2/16—Biscuits and gravy for Halfway Breakfast? Attending brings me a grande latte? Cosentino’s desserts on the counter? Only one admission today? Yup, lots to be thankful for!

2/17—Tonight was Brandi’s bachelorette party. And bridal shower. It was a “showerlette”, which I’m pretty sure is a made-up word. Brandi is my co-senior on Green Team this month, which means she’s spending more time with me than with her fiancĂ©. Yeah, I think it’s true. Brandi is outgoing and expressive and bubbly and confident, and her friends can throw a crazy party! Most fun I’ve had in a LONG time! I’m thankful for Brandi, and for her getting married, and for Italian wine and good friends and better-than-sex cheesecake.

2/18—Was really tired today due to said “showerlette”. But I’m grateful that it was a shorter day than most, that I got done in time to go to Mass, and that I can go to bed early, ‘cause I do love me some sleep!

2/19—I’m super grateful, again and again, that I have a job where more days than not, I wake up excited to go to work. Well, actually I wake up feeling like a truck hit me and I need about 2 more hours of sleep, but once I’ve had my coffee, I’m excited to be at work. I am often reminded of how blessed I am to have work that is fulfilling and challenging, with people that I love, in a supportive environment.

Well, that was fun. The week wasn't as bad as I thought it was going to be. I guess I have a lot to be thankful for. Thanks, Hilary.

Thursday, February 9, 2012

The sun'll come out...

Today I was reminded how little it takes to ruin someone's day. But we're not going to talk about that. Because A) It's my blog and ranting about it will only make me madder, and B) I was also reminded how little it takes to brighten someone's day. Whether it's commiserating about the trials of dating, funny jokes about dead pets (sounds morbid, but you had to be there, man, I was crying I was laughing so hard), awesome cards/packages in the mail, or a friend who backs you up no matter what.

You never know how someone's day is going or what's on their mind, but you can choose how you interact with them.

Today, I'm grateful that I am surrounded mostly by people who choose to brighten. And for cookies.

Wednesday, February 1, 2012

Residency 2.7: Community Office Month

I spent the last month at a community pediatrics office, an experience meant to expose us to the scope of practice and lifestyle of your average outpatient general pediatrician. You would think that since the goal of residency is to train a general pediatrician that we would have more experiences like this. I wish we did. The patient population served by the office I was at was way different (read: more educated and possessing health insurance) than that served by Children's Mercy in general. And the questions are way different. Not so much, "Can you help me buy a crib?" and "I missed my bus, how do I get home?" and more of the "I'm a little worried she didn't learn all of her colors before her second birthday, how far behind is she?"

Okay, that's stereotyping a bit.
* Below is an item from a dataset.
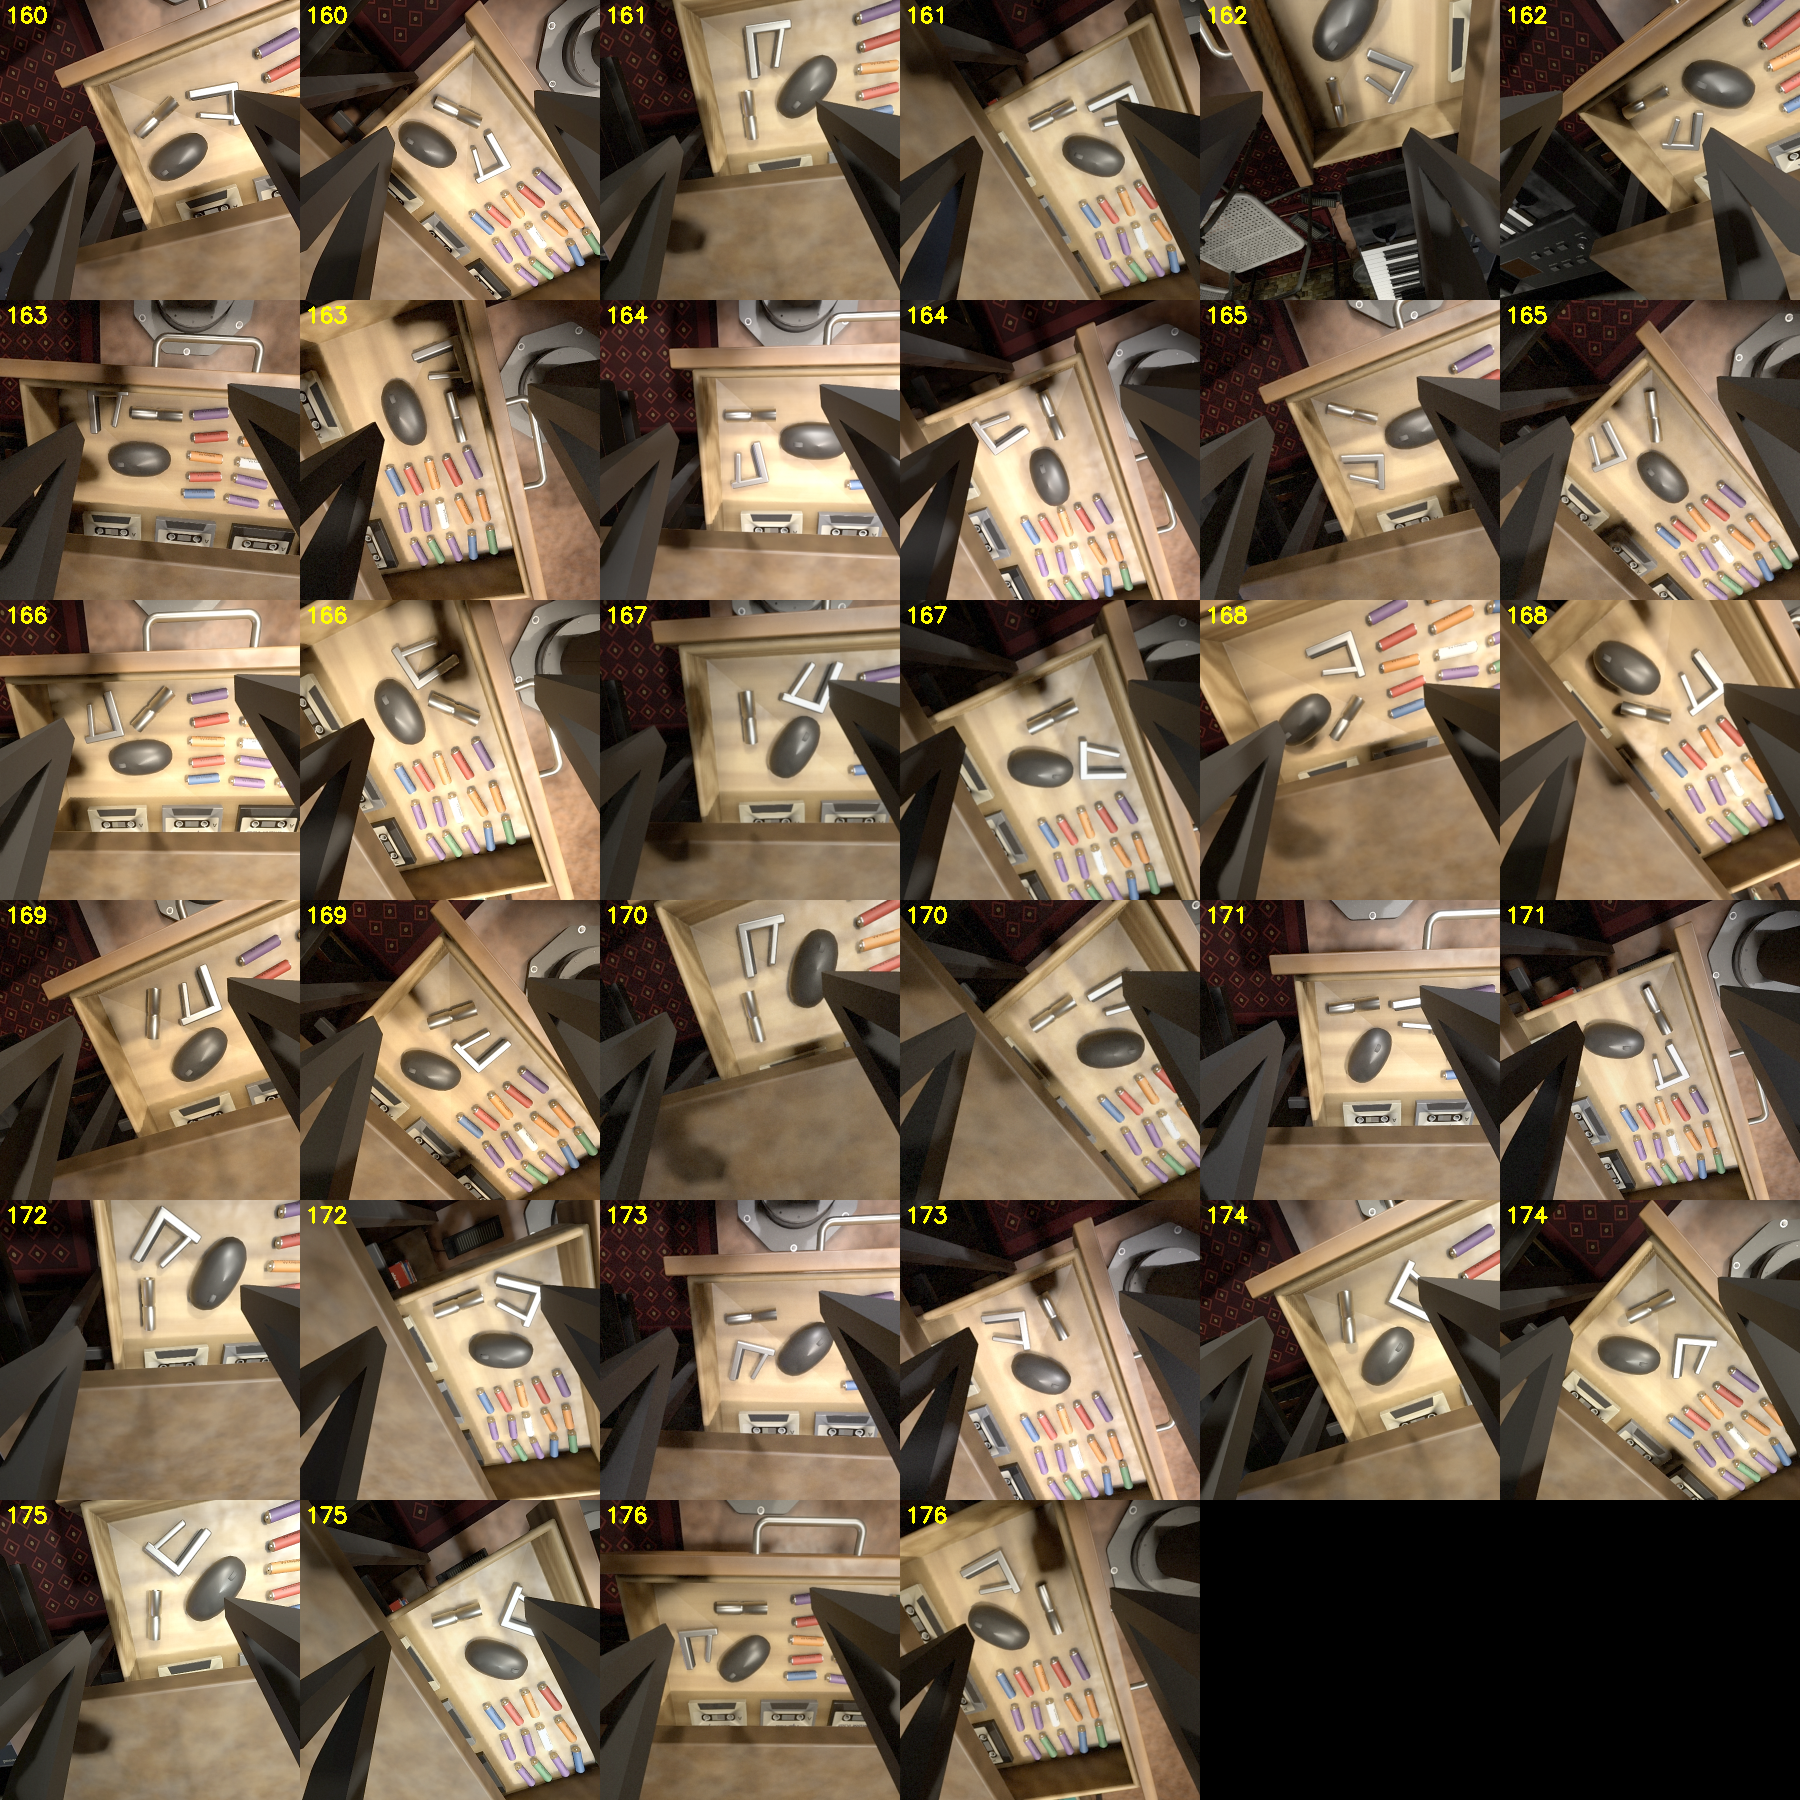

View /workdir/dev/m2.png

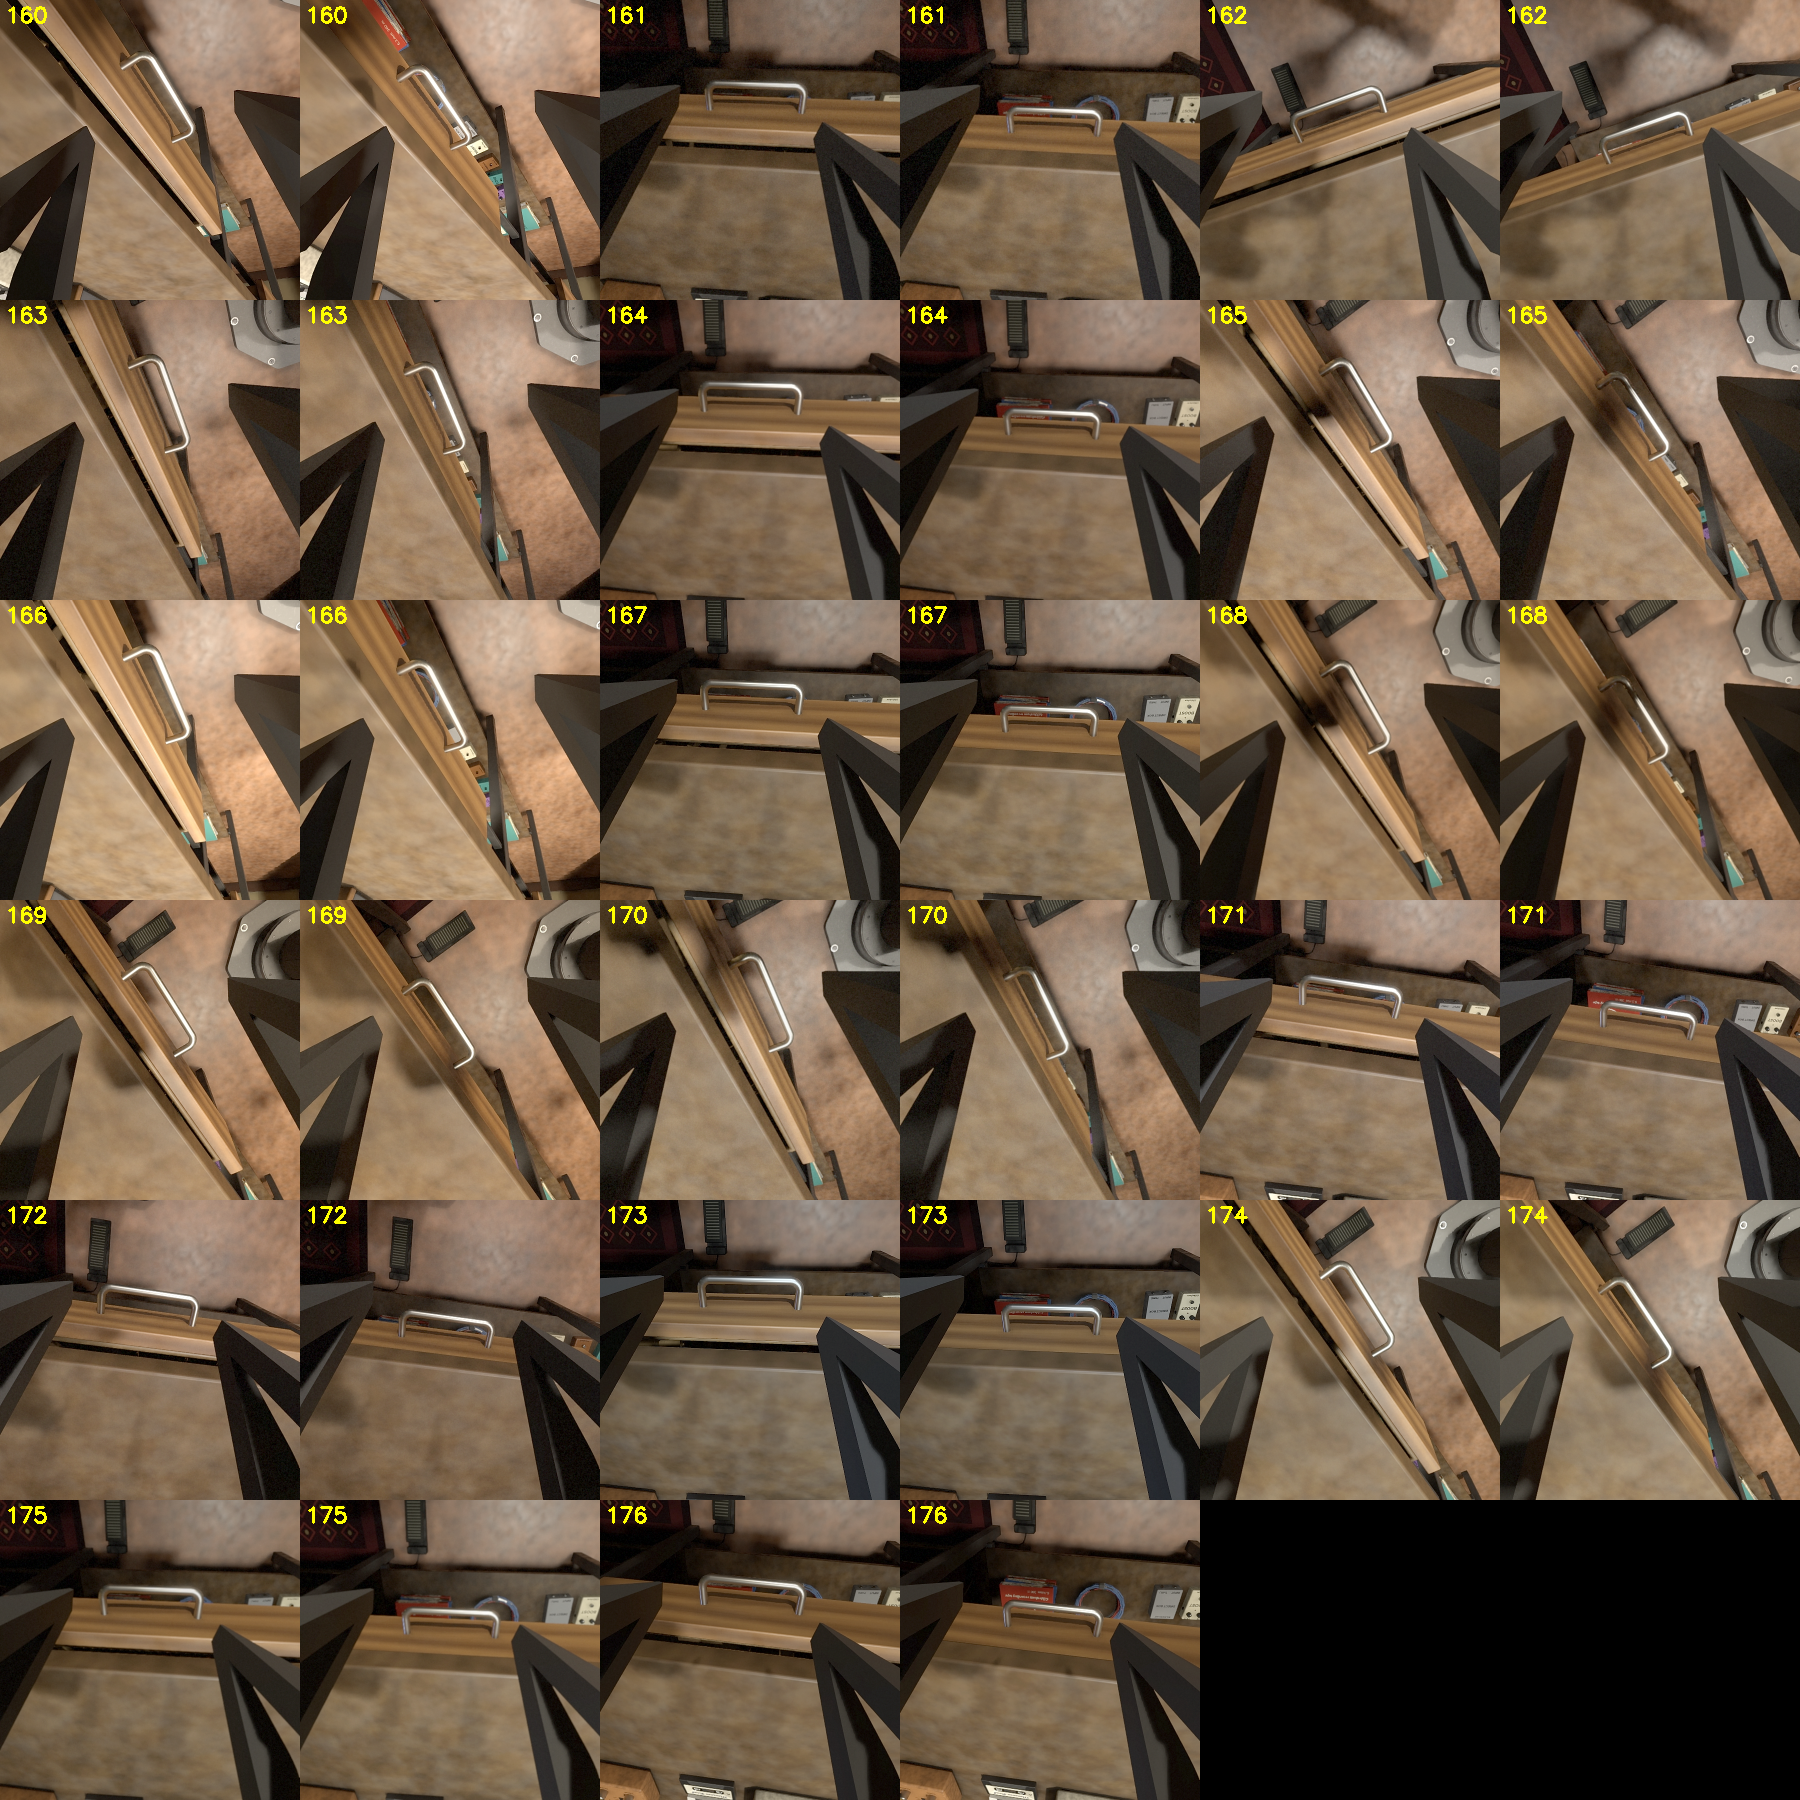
In truth though, it was a great window into what I envision my career likely being--seeing kids from the time they're born until they off to college, knowing their siblings names and their parents' jobs, and being able to recommend normal over-the-counter stuff without having to worry that they can't afford it. Being able to spend some of the visit having tickle fights because you saw them last month and know you already went over how to treat a cold. But also being able to see a 4 week old with bronchiolitis and be able to see him the next day, that continuity of care that just isn't possible when you're off to something new every month. I know I'm in a learning phase, and I have a long way to go, but I'm excited to get to the next step too. Cause I'm pretty good at tickle fights.